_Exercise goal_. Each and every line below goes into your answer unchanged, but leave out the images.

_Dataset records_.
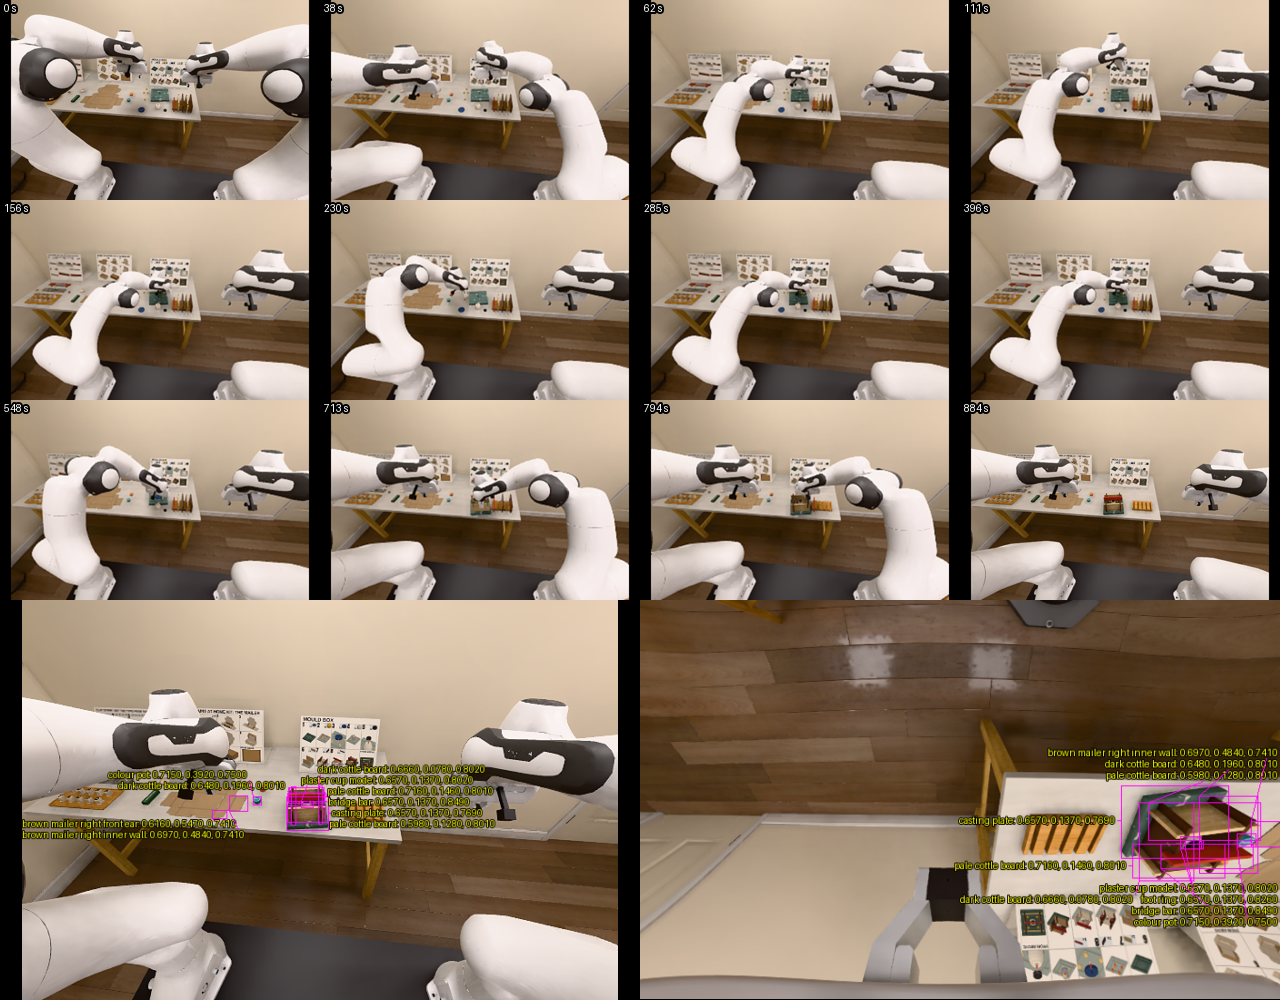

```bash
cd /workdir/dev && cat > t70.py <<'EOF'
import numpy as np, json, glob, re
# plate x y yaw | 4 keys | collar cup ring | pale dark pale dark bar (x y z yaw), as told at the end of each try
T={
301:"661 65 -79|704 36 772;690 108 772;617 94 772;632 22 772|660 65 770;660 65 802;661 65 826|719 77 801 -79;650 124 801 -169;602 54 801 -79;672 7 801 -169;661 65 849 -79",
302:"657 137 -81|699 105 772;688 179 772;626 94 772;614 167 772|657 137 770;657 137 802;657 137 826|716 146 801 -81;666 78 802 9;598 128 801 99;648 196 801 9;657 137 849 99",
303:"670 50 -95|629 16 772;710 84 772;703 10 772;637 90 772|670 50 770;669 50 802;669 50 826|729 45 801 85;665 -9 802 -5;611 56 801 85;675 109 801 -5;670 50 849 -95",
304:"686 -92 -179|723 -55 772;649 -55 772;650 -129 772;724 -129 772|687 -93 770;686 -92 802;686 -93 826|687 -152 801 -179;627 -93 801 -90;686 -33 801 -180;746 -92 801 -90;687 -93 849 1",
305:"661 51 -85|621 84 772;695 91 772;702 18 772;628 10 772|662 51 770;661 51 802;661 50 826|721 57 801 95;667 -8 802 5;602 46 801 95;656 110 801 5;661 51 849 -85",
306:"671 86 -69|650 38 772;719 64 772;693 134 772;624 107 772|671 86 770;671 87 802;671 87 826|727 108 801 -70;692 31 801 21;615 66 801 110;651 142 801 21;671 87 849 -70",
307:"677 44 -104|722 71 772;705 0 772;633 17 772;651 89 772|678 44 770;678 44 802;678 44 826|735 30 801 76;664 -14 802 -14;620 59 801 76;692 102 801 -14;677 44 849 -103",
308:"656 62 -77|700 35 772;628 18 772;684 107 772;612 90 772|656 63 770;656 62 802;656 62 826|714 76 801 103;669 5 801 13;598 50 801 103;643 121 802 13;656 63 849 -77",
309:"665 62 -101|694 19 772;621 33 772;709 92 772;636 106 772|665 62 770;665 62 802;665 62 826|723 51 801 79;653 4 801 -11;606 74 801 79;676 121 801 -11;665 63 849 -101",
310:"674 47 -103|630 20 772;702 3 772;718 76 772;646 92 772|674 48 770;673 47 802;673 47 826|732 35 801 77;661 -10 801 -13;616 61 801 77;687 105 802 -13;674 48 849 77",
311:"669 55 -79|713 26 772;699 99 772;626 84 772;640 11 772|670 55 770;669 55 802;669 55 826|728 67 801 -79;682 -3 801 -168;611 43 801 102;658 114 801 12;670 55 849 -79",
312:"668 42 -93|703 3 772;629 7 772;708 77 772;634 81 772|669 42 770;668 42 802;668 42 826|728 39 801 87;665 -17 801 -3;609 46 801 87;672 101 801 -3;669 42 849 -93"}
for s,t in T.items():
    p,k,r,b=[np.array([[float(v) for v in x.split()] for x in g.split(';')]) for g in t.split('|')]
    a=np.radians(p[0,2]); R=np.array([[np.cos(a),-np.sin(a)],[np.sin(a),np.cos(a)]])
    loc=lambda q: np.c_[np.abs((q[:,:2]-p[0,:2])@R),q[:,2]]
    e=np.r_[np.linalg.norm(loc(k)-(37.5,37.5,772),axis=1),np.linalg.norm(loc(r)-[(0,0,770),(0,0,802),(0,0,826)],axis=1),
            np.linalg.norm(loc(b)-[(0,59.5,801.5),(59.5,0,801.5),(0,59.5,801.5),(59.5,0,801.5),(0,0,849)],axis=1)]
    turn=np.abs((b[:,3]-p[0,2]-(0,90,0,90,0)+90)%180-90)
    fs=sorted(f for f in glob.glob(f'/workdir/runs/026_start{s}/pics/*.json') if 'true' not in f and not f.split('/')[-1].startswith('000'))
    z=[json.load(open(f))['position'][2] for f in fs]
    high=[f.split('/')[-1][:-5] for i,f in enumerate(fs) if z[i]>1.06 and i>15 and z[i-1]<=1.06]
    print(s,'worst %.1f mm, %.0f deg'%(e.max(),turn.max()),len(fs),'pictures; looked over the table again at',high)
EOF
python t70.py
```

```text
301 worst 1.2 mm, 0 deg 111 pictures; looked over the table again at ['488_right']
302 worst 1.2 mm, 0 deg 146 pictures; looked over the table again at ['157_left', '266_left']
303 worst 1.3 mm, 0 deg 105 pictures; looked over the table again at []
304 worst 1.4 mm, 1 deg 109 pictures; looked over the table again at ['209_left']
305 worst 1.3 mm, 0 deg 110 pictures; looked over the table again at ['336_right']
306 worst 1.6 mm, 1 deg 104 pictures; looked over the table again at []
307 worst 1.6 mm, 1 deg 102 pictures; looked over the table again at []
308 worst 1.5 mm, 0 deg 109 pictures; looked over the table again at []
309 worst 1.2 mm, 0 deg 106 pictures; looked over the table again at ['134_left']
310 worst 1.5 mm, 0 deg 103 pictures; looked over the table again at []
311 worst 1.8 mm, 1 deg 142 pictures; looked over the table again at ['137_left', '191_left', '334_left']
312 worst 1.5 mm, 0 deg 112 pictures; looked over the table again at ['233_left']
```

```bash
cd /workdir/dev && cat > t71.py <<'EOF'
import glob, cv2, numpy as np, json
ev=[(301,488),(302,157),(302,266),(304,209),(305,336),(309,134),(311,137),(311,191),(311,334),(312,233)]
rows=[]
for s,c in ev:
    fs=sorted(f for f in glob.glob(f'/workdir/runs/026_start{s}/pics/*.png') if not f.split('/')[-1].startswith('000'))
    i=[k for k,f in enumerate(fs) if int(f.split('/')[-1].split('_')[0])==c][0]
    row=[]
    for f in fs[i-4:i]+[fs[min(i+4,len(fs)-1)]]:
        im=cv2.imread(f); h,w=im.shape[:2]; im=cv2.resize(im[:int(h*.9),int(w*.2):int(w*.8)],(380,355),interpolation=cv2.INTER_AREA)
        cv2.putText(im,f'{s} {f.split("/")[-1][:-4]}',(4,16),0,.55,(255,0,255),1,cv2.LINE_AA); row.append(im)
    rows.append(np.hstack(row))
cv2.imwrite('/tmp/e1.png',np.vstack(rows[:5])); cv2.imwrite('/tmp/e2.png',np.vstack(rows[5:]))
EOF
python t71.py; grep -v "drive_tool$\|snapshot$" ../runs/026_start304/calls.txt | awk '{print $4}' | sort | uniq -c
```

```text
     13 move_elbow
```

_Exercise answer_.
```bash
cd /workdir/dev && cat > t70.py <<'EOF'
import numpy as np, json, glob, re
# plate x y yaw | 4 keys | collar cup ring | pale dark pale dark bar (x y z yaw), as told at the end of each try
T={
301:"661 65 -79|704 36 772;690 108 772;617 94 772;632 22 772|660 65 770;660 65 802;661 65 826|719 77 801 -79;650 124 801 -169;602 54 801 -79;672 7 801 -169;661 65 849 -79",
302:"657 137 -81|699 105 772;688 179 772;626 94 772;614 167 772|657 137 770;657 137 802;657 137 826|716 146 801 -81;666 78 802 9;598 128 801 99;648 196 801 9;657 137 849 99",
303:"670 50 -95|629 16 772;710 84 772;703 10 772;637 90 772|670 50 770;669 50 802;669 50 826|729 45 801 85;665 -9 802 -5;611 56 801 85;675 109 801 -5;670 50 849 -95",
304:"686 -92 -179|723 -55 772;649 -55 772;650 -129 772;724 -129 772|687 -93 770;686 -92 802;686 -93 826|687 -152 801 -179;627 -93 801 -90;686 -33 801 -180;746 -92 801 -90;687 -93 849 1",
305:"661 51 -85|621 84 772;695 91 772;702 18 772;628 10 772|662 51 770;661 51 802;661 50 826|721 57 801 95;667 -8 802 5;602 46 801 95;656 110 801 5;661 51 849 -85",
306:"671 86 -69|650 38 772;719 64 772;693 134 772;624 107 772|671 86 770;671 87 802;671 87 826|727 108 801 -70;692 31 801 21;615 66 801 110;651 142 801 21;671 87 849 -70",
307:"677 44 -104|722 71 772;705 0 772;633 17 772;651 89 772|678 44 770;678 44 802;678 44 826|735 30 801 76;664 -14 802 -14;620 59 801 76;692 102 801 -14;677 44 849 -103",
308:"656 62 -77|700 35 772;628 18 772;684 107 772;612 90 772|656 63 770;656 62 802;656 62 826|714 76 801 103;669 5 801 13;598 50 801 103;643 121 802 13;656 63 849 -77",
309:"665 62 -101|694 19 772;621 33 772;709 92 772;636 106 772|665 62 770;665 62 802;665 62 826|723 51 801 79;653 4 801 -11;606 74 801 79;676 121 801 -11;665 63 849 -101",
310:"674 47 -103|630 20 772;702 3 772;718 76 772;646 92 772|674 48 770;673 47 802;673 47 826|732 35 801 77;661 -10 801 -13;616 61 801 77;687 105 802 -13;674 48 849 77",
311:"669 55 -79|713 26 772;699 99 772;626 84 772;640 11 772|670 55 770;669 55 802;669 55 826|728 67 801 -79;682 -3 801 -168;611 43 801 102;658 114 801 12;670 55 849 -79",
312:"668 42 -93|703 3 772;629 7 772;708 77 772;634 81 772|669 42 770;668 42 802;668 42 826|728 39 801 87;665 -17 801 -3;609 46 801 87;672 101 801 -3;669 42 849 -93"}
for s,t in T.items():
    p,k,r,b=[np.array([[float(v) for v in x.split()] for x in g.split(';')]) for g in t.split('|')]
    a=np.radians(p[0,2]); R=np.array([[np.cos(a),-np.sin(a)],[np.sin(a),np.cos(a)]])
    loc=lambda q: np.c_[np.abs((q[:,:2]-p[0,:2])@R),q[:,2]]
    e=np.r_[np.linalg.norm(loc(k)-(37.5,37.5,772),axis=1),np.linalg.norm(loc(r)-[(0,0,770),(0,0,802),(0,0,826)],axis=1),
            np.linalg.norm(loc(b)-[(0,59.5,801.5),(59.5,0,801.5),(0,59.5,801.5),(59.5,0,801.5),(0,0,849)],axis=1)]
    turn=np.abs((b[:,3]-p[0,2]-(0,90,0,90,0)+90)%180-90)
    fs=sorted(f for f in glob.glob(f'/workdir/runs/026_start{s}/pics/*.json') if 'true' not in f and not f.split('/')[-1].startswith('000'))
    z=[json.load(open(f))['position'][2] for f in fs]
    high=[f.split('/')[-1][:-5] for i,f in enumerate(fs) if z[i]>1.06 and i>15 and z[i-1]<=1.06]
    print(s,'worst %.1f mm, %.0f deg'%(e.max(),turn.max()),len(fs),'pictures; looked over the table again at',high)
EOF
python t70.py
```

```text
301 worst 1.2 mm, 0 deg 111 pictures; looked over the table again at ['488_right']
302 worst 1.2 mm, 0 deg 146 pictures; looked over the table again at ['157_left', '266_left']
303 worst 1.3 mm, 0 deg 105 pictures; looked over the table again at []
304 worst 1.4 mm, 1 deg 109 pictures; looked over the table again at ['209_left']
305 worst 1.3 mm, 0 deg 110 pictures; looked over the table again at ['336_right']
306 worst 1.6 mm, 1 deg 104 pictures; looked over the table again at []
307 worst 1.6 mm, 1 deg 102 pictures; looked over the table again at []
308 worst 1.5 mm, 0 deg 109 pictures; looked over the table again at []
309 worst 1.2 mm, 0 deg 106 pictures; looked over the table again at ['134_left']
310 worst 1.5 mm, 0 deg 103 pictures; looked over the table again at []
311 worst 1.8 mm, 1 deg 142 pictures; looked over the table again at ['137_left', '191_left', '334_left']
312 worst 1.5 mm, 0 deg 112 pictures; looked over the table again at ['233_left']
```

```bash
cd /workdir/dev && cat > t71.py <<'EOF'
import glob, cv2, numpy as np, json
ev=[(301,488),(302,157),(302,266),(304,209),(305,336),(309,134),(311,137),(311,191),(311,334),(312,233)]
rows=[]
for s,c in ev:
    fs=sorted(f for f in glob.glob(f'/workdir/runs/026_start{s}/pics/*.png') if not f.split('/')[-1].startswith('000'))
    i=[k for k,f in enumerate(fs) if int(f.split('/')[-1].split('_')[0])==c][0]
    row=[]
    for f in fs[i-4:i]+[fs[min(i+4,len(fs)-1)]]:
        im=cv2.imread(f); h,w=im.shape[:2]; im=cv2.resize(im[:int(h*.9),int(w*.2):int(w*.8)],(380,355),interpolation=cv2.INTER_AREA)
        cv2.putText(im,f'{s} {f.split("/")[-1][:-4]}',(4,16),0,.55,(255,0,255),1,cv2.LINE_AA); row.append(im)
    rows.append(np.hstack(row))
cv2.imwrite('/tmp/e1.png',np.vstack(rows[:5])); cv2.imwrite('/tmp/e2.png',np.vstack(rows[5:]))
EOF
python t71.py; grep -v "drive_tool$\|snapshot$" ../runs/026_start304/calls.txt | awk '{print $4}' | sort | uniq -c
```

```text
     13 move_elbow
```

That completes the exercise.